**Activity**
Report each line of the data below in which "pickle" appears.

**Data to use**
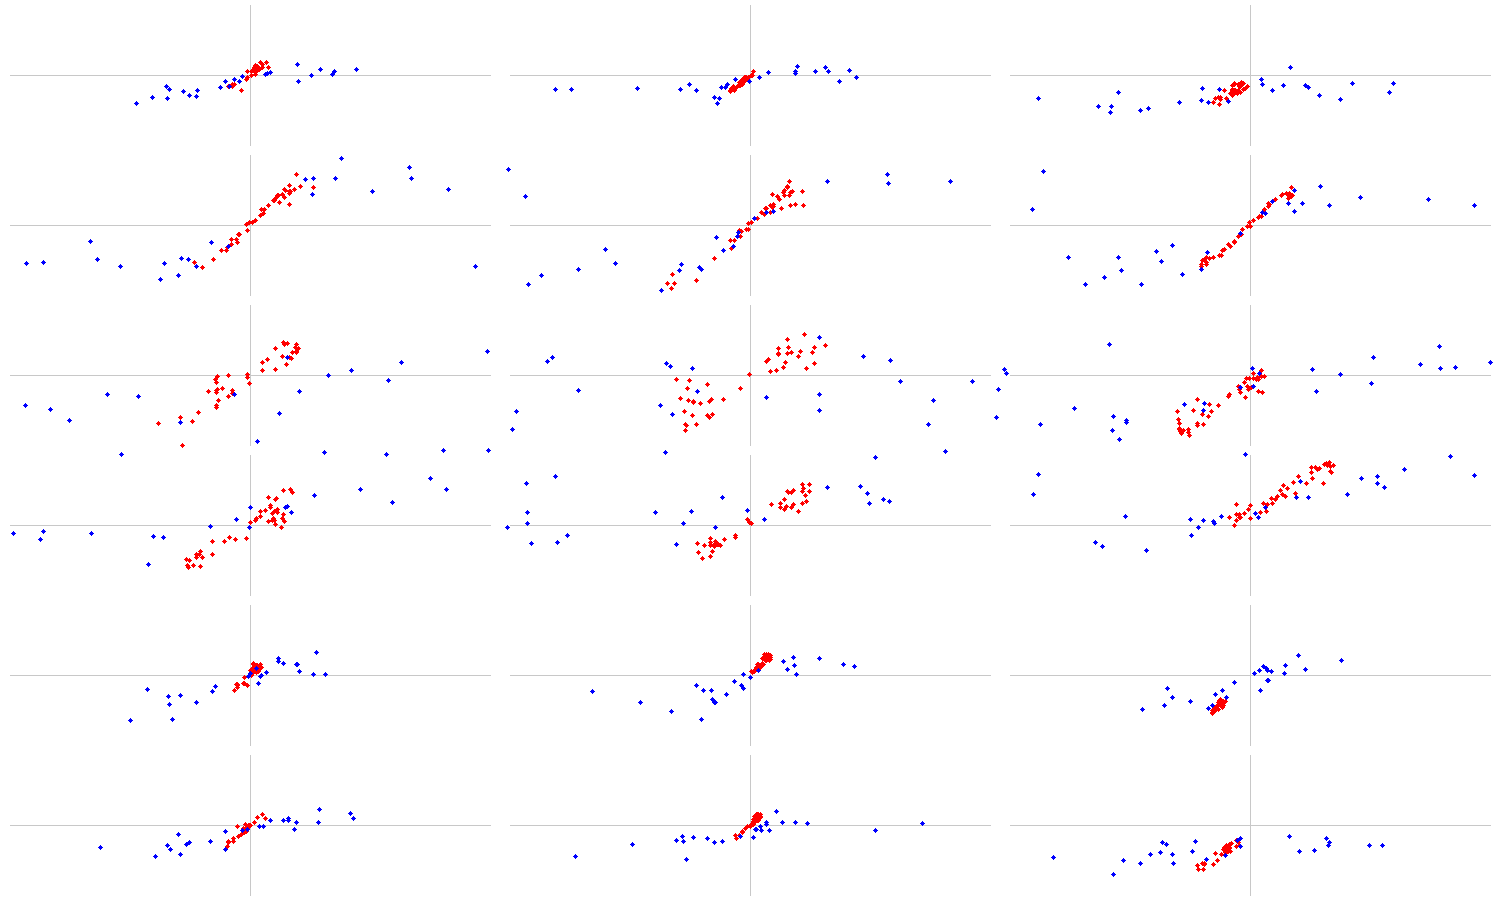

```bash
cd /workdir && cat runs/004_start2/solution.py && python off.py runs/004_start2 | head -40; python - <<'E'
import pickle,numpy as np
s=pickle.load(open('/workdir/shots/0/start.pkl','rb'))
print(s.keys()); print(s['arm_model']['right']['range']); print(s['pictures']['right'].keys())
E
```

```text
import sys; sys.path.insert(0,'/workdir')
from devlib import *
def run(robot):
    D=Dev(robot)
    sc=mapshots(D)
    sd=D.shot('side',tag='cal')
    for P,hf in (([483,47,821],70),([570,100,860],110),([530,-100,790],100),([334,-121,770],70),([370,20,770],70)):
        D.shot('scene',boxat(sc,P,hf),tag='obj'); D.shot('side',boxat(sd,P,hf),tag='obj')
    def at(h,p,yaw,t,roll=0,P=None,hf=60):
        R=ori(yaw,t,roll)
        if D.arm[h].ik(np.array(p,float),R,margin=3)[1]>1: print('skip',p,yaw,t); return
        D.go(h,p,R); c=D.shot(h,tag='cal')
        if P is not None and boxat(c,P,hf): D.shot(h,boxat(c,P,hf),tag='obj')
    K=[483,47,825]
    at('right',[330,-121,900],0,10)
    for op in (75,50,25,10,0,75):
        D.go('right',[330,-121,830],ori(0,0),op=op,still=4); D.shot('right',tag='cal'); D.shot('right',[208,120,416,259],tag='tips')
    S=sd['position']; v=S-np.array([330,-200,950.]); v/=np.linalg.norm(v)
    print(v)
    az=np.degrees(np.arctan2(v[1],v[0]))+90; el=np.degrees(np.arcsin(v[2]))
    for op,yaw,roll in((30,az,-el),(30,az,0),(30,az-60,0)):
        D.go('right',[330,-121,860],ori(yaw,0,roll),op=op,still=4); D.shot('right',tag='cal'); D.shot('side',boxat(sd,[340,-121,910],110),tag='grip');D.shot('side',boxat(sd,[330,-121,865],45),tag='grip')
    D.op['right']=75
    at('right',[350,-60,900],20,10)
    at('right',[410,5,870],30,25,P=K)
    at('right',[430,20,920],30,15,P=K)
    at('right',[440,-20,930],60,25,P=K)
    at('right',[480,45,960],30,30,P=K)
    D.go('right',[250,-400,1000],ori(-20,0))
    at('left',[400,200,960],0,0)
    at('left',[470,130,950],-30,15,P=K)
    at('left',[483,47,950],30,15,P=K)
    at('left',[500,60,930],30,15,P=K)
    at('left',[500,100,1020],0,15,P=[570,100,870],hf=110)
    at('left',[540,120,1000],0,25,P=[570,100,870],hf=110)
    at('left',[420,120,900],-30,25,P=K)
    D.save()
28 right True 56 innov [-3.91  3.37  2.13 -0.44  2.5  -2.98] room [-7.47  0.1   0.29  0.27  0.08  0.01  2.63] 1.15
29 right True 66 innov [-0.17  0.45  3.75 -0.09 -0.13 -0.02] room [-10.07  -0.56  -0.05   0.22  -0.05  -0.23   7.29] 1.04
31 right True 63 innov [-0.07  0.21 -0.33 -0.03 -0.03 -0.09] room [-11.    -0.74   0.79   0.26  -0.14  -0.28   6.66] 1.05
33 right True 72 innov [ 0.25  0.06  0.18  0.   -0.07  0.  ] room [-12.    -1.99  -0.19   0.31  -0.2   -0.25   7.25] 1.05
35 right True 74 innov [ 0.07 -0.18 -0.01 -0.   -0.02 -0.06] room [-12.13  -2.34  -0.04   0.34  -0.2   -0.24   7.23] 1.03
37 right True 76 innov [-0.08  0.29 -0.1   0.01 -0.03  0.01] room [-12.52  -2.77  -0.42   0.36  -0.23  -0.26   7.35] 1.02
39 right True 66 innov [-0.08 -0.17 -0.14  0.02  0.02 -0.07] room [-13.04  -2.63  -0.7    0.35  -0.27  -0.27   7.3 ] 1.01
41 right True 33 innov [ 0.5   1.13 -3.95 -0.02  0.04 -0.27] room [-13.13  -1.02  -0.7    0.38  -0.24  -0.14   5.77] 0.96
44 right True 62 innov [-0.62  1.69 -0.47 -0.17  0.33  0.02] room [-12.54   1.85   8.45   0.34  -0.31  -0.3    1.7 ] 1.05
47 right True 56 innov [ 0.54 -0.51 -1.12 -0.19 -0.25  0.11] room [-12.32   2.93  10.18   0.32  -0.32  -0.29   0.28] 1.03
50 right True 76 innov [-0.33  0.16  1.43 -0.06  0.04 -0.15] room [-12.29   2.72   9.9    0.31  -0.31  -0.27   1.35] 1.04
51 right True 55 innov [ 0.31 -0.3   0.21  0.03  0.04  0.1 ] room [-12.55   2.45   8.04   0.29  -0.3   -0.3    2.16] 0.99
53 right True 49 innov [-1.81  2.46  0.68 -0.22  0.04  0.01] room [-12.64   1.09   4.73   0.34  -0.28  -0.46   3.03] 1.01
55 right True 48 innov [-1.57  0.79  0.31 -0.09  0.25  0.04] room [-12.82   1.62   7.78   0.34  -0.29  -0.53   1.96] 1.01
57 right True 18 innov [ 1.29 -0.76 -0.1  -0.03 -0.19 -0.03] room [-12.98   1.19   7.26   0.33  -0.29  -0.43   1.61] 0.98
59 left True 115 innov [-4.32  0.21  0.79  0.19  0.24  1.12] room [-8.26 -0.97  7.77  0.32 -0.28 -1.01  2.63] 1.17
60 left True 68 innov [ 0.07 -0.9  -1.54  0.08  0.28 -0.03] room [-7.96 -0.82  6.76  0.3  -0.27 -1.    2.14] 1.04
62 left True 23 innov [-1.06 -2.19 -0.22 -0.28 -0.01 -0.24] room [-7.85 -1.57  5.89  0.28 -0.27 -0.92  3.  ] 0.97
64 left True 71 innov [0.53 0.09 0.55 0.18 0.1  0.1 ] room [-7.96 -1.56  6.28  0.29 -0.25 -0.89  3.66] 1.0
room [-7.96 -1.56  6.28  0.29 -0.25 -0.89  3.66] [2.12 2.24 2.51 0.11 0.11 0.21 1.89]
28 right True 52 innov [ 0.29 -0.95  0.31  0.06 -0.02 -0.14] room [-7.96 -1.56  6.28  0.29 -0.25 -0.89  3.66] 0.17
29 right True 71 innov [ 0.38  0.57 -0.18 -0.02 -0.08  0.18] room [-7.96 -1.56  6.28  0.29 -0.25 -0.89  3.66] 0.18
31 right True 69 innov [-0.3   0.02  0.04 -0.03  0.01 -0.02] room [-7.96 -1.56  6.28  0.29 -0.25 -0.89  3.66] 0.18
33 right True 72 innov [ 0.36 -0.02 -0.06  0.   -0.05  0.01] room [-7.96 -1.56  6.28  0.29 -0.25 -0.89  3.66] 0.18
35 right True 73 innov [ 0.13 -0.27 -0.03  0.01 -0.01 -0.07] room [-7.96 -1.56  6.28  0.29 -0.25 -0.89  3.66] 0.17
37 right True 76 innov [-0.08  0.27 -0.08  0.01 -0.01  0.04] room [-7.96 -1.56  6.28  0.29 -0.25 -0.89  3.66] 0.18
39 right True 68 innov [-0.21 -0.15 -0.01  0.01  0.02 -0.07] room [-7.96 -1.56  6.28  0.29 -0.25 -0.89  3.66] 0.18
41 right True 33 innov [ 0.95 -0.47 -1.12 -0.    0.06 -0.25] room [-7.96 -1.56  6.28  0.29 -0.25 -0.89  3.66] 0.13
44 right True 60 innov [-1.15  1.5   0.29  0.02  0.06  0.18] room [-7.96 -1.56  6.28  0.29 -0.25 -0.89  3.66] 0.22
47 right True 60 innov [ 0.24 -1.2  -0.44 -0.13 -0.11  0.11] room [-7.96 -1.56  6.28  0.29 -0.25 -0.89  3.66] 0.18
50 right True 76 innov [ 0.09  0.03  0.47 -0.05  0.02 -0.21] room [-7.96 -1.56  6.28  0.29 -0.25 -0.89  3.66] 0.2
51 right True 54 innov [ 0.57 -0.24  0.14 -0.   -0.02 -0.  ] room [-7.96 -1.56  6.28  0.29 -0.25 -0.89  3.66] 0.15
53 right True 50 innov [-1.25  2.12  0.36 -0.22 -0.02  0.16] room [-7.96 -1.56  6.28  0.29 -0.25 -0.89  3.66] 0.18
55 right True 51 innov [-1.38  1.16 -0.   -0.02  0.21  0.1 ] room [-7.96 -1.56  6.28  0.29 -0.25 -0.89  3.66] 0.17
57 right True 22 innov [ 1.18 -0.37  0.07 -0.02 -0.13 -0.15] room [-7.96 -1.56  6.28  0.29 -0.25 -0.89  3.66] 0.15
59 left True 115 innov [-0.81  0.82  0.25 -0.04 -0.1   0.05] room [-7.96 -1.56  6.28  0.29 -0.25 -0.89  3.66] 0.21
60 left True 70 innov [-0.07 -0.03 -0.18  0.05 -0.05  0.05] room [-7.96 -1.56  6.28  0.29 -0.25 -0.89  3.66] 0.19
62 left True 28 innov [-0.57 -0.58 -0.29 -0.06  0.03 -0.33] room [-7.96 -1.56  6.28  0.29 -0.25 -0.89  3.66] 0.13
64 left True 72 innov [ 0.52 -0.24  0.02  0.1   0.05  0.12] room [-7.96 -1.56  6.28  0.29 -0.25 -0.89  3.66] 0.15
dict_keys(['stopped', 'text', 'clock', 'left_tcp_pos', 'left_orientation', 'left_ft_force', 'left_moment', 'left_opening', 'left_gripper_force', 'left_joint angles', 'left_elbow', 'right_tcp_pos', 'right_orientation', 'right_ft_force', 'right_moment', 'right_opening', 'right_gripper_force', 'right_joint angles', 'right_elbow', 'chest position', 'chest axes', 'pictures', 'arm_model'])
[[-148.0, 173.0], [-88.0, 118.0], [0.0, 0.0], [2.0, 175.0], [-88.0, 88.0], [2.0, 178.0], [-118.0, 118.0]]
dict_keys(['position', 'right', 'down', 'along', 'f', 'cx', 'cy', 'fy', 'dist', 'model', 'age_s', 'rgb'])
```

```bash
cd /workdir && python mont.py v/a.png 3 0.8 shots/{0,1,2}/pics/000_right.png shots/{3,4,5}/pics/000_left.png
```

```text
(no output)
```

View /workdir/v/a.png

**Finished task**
import pickle,numpy as np
s=pickle.load(open('/workdir/shots/0/start.pkl','rb'))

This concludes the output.